Durante el verano, el ritmo de sus días cambió. Penny empezó a irse a dormir más tarde, y Gordon se encontró despertándose antes que ella. Decidió someterse rigurosamente a sus ejercicios del programa de las Fuerzas Aéreas Canadienses, y el mejor momento para realizarlos era a primera hora de la mañana, en la desierta extensión de la playa del Wind'n Sea. Nunca le había gustado hacerlos en casa, especialmente cuando Penny estaba allí. Le gustaba bajar a la blanca arena que había sido limpiada por la marea nocturna y realizar sus ejercicios mientras la luz del sol empezaba a asomarse al este, por encima del monte Soledad. Luego corría hasta tan lejos como le era posible a lo largo de la playa. Cada ensenada era un pequeño mundo independiente, con las sombras acortándose a medida que el sol se iba alzando. La película de sudor que le cubría se enfriaba en las azuladas sombras y el denso aire del océano tenía un tangible peso acuoso cuando lo inhalaba, jadeante, las piernas resonando rítmicamente, bump, bump, bump, un vibrar que se transmitía a todos sus huesos, un curioso sonido en aquel aire, como trozos de madera cayendo sobre un suelo de roble. Había corrido así cuando era chico, en las sucias playas de Nueva Jersey. Su tío Herb lo llevaba allí a menudo, poco después de que su padre cayera enfermo. Cuando Jersey estaba superpoblada en verano, el tío Herb lo llevaba hasta Long Island en su Studebaker amarillo. Su madre siempre le había hablado de la gente que vivía allá, la
Gente Que Había Comprado Sus Casas Frente A La Playa
, como si fueran otra raza. La primera vez que tío Herb le llevó consigo, Gordon le preguntó si iban a visitar a algunos familiares, esperando que hubiera algún lazo de unión con aquella mítica gente. El tío Herb se había reído de aquella manera tan suya, rápida, resonante, no demasiado amistosa, y había zumbado: «Sí, voy a ir a visitar a míster Gatsby, ya sabes», y había dado una palmada en el costado del enorme coche amarillo, que había resonado metálicamente: bump. Gordon había permanecido sentado con el brazo fuera de la ventanilla durante todo el viaje, sintiendo la brisa del verano acariciar el negro pelo de su brazo.
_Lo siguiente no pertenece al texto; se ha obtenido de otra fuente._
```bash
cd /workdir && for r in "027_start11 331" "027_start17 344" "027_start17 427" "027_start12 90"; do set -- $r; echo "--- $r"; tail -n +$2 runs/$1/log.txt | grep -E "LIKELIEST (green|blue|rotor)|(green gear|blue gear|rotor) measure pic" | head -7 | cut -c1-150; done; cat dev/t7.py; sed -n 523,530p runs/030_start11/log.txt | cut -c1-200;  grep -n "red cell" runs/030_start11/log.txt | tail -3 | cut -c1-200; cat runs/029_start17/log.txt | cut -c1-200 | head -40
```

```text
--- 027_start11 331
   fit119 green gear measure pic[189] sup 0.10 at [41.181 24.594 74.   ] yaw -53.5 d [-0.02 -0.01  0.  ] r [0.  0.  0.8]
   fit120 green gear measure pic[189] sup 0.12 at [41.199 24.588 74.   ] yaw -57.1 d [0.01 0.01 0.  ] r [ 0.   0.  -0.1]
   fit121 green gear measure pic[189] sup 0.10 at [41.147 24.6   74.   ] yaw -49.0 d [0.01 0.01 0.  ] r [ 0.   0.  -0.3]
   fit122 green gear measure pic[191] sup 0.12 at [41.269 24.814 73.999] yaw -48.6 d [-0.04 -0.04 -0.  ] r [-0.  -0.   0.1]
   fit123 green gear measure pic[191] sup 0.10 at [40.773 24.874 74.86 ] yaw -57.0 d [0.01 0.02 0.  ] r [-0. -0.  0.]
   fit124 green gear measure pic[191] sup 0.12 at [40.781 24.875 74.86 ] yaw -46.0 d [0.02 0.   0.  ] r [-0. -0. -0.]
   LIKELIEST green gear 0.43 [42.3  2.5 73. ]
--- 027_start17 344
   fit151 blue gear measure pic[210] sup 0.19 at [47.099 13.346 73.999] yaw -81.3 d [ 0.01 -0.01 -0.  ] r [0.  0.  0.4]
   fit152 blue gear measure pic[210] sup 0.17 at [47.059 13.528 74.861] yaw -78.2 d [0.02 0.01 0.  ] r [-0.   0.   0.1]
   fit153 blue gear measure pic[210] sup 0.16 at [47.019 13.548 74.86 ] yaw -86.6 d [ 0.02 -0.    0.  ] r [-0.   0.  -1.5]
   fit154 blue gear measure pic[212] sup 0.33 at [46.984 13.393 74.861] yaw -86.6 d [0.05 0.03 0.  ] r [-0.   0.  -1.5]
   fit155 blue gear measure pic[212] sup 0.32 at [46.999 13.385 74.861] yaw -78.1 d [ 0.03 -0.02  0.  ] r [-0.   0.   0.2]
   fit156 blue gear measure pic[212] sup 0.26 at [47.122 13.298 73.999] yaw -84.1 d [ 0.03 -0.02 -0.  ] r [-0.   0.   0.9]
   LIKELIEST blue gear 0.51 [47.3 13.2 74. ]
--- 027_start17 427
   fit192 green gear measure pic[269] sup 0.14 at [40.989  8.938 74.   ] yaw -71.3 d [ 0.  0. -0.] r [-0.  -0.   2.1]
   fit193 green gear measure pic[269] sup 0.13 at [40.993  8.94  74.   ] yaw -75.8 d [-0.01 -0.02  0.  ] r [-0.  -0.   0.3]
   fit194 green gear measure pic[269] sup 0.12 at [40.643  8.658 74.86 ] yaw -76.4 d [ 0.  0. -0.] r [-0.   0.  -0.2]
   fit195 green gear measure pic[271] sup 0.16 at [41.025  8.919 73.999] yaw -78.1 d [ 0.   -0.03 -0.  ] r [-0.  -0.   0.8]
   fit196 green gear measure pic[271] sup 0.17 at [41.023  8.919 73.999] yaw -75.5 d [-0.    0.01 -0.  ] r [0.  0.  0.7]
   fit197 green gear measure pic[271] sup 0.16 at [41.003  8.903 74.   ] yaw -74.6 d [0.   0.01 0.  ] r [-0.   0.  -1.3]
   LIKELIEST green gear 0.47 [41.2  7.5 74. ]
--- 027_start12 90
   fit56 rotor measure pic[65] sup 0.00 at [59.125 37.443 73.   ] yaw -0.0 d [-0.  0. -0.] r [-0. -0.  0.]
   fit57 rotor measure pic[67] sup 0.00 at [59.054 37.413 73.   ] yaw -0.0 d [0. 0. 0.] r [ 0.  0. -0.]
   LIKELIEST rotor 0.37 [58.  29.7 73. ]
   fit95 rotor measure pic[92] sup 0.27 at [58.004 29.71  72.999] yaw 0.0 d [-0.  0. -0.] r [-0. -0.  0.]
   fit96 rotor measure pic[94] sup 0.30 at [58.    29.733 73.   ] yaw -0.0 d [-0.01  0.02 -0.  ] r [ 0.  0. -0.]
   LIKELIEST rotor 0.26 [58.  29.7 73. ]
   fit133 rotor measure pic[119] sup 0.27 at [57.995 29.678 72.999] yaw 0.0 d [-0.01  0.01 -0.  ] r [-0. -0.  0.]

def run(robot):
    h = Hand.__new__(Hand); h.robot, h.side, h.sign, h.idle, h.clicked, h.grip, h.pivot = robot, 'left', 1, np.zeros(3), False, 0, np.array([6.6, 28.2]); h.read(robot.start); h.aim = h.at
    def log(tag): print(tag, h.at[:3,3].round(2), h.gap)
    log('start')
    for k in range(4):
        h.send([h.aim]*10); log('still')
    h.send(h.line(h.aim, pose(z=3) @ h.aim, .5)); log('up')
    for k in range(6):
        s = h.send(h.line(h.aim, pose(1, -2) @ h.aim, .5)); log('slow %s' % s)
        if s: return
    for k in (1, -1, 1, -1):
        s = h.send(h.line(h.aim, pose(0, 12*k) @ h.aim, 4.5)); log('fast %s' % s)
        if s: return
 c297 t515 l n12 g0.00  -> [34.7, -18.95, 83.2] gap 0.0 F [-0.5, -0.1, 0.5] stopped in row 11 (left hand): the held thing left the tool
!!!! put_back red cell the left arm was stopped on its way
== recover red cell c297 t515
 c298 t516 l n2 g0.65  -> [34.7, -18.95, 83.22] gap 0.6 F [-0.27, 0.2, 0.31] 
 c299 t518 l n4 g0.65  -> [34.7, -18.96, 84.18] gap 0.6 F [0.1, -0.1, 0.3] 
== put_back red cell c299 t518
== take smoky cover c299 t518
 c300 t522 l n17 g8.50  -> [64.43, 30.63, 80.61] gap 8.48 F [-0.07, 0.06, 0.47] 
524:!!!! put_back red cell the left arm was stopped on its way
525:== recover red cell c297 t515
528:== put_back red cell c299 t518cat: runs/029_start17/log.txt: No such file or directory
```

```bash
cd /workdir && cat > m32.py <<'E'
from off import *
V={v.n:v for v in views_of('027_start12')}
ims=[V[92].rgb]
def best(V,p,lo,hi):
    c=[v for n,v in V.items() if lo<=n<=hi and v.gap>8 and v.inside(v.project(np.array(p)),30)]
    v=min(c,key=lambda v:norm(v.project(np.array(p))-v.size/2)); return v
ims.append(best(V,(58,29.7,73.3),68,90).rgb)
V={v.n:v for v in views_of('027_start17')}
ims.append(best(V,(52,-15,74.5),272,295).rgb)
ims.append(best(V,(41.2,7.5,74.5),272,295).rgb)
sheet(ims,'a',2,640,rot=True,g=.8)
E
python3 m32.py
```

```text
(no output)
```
El pelo era más aparente aquel verano; Gordon lo comparaba con el de su tío Herb y descubría que había hecho notables progresos en sólo un año. Necesitó otros seis años antes de comprender la enigmática observación acerca de Gatsby. Por aquel entonces había leído el libro —ignorando la propuesta Malamud de su madre—, y apenas podía recordar ya mucho de las grandes casas de Long Island, o si alguna de ellas tenía una luz verde al extremo del embarcadero, o cualquier otro de aquellos detalles. Las playas, recordaba, eran pequeñas y pedregosas, un estrecho margen comprimido por las grandes propiedades. No había mucho que hacer. Los niños construían castillos de arena que sus padres aprobaban periódicamente, mirando por encima de sus libros de bolsillo en el resplandor amarillo-azulado del sol. Recordaba haber pensado que si Long Island era algo típico, la vida de los goyim, de los no judíos, debía ser triste. En contraste, el tío Herb lo llevó a algunos buenos combates de boxeo aquel verano, combates tan grandes y auténticos como jamás hubiera creído que fuera la vida. Bump, bump resonaban sus piernas, y ante él vio de nuevo el cuadrado blanco del ring, las dos figuras danzando y lanzándose puñetazos, una cabeza echándose hacia atrás al ser golpeada, el árbitro bailando un vals en torno a los dos hombres, gritos y silbidos y un caliente y cercano y salino olor de la líquida multitud.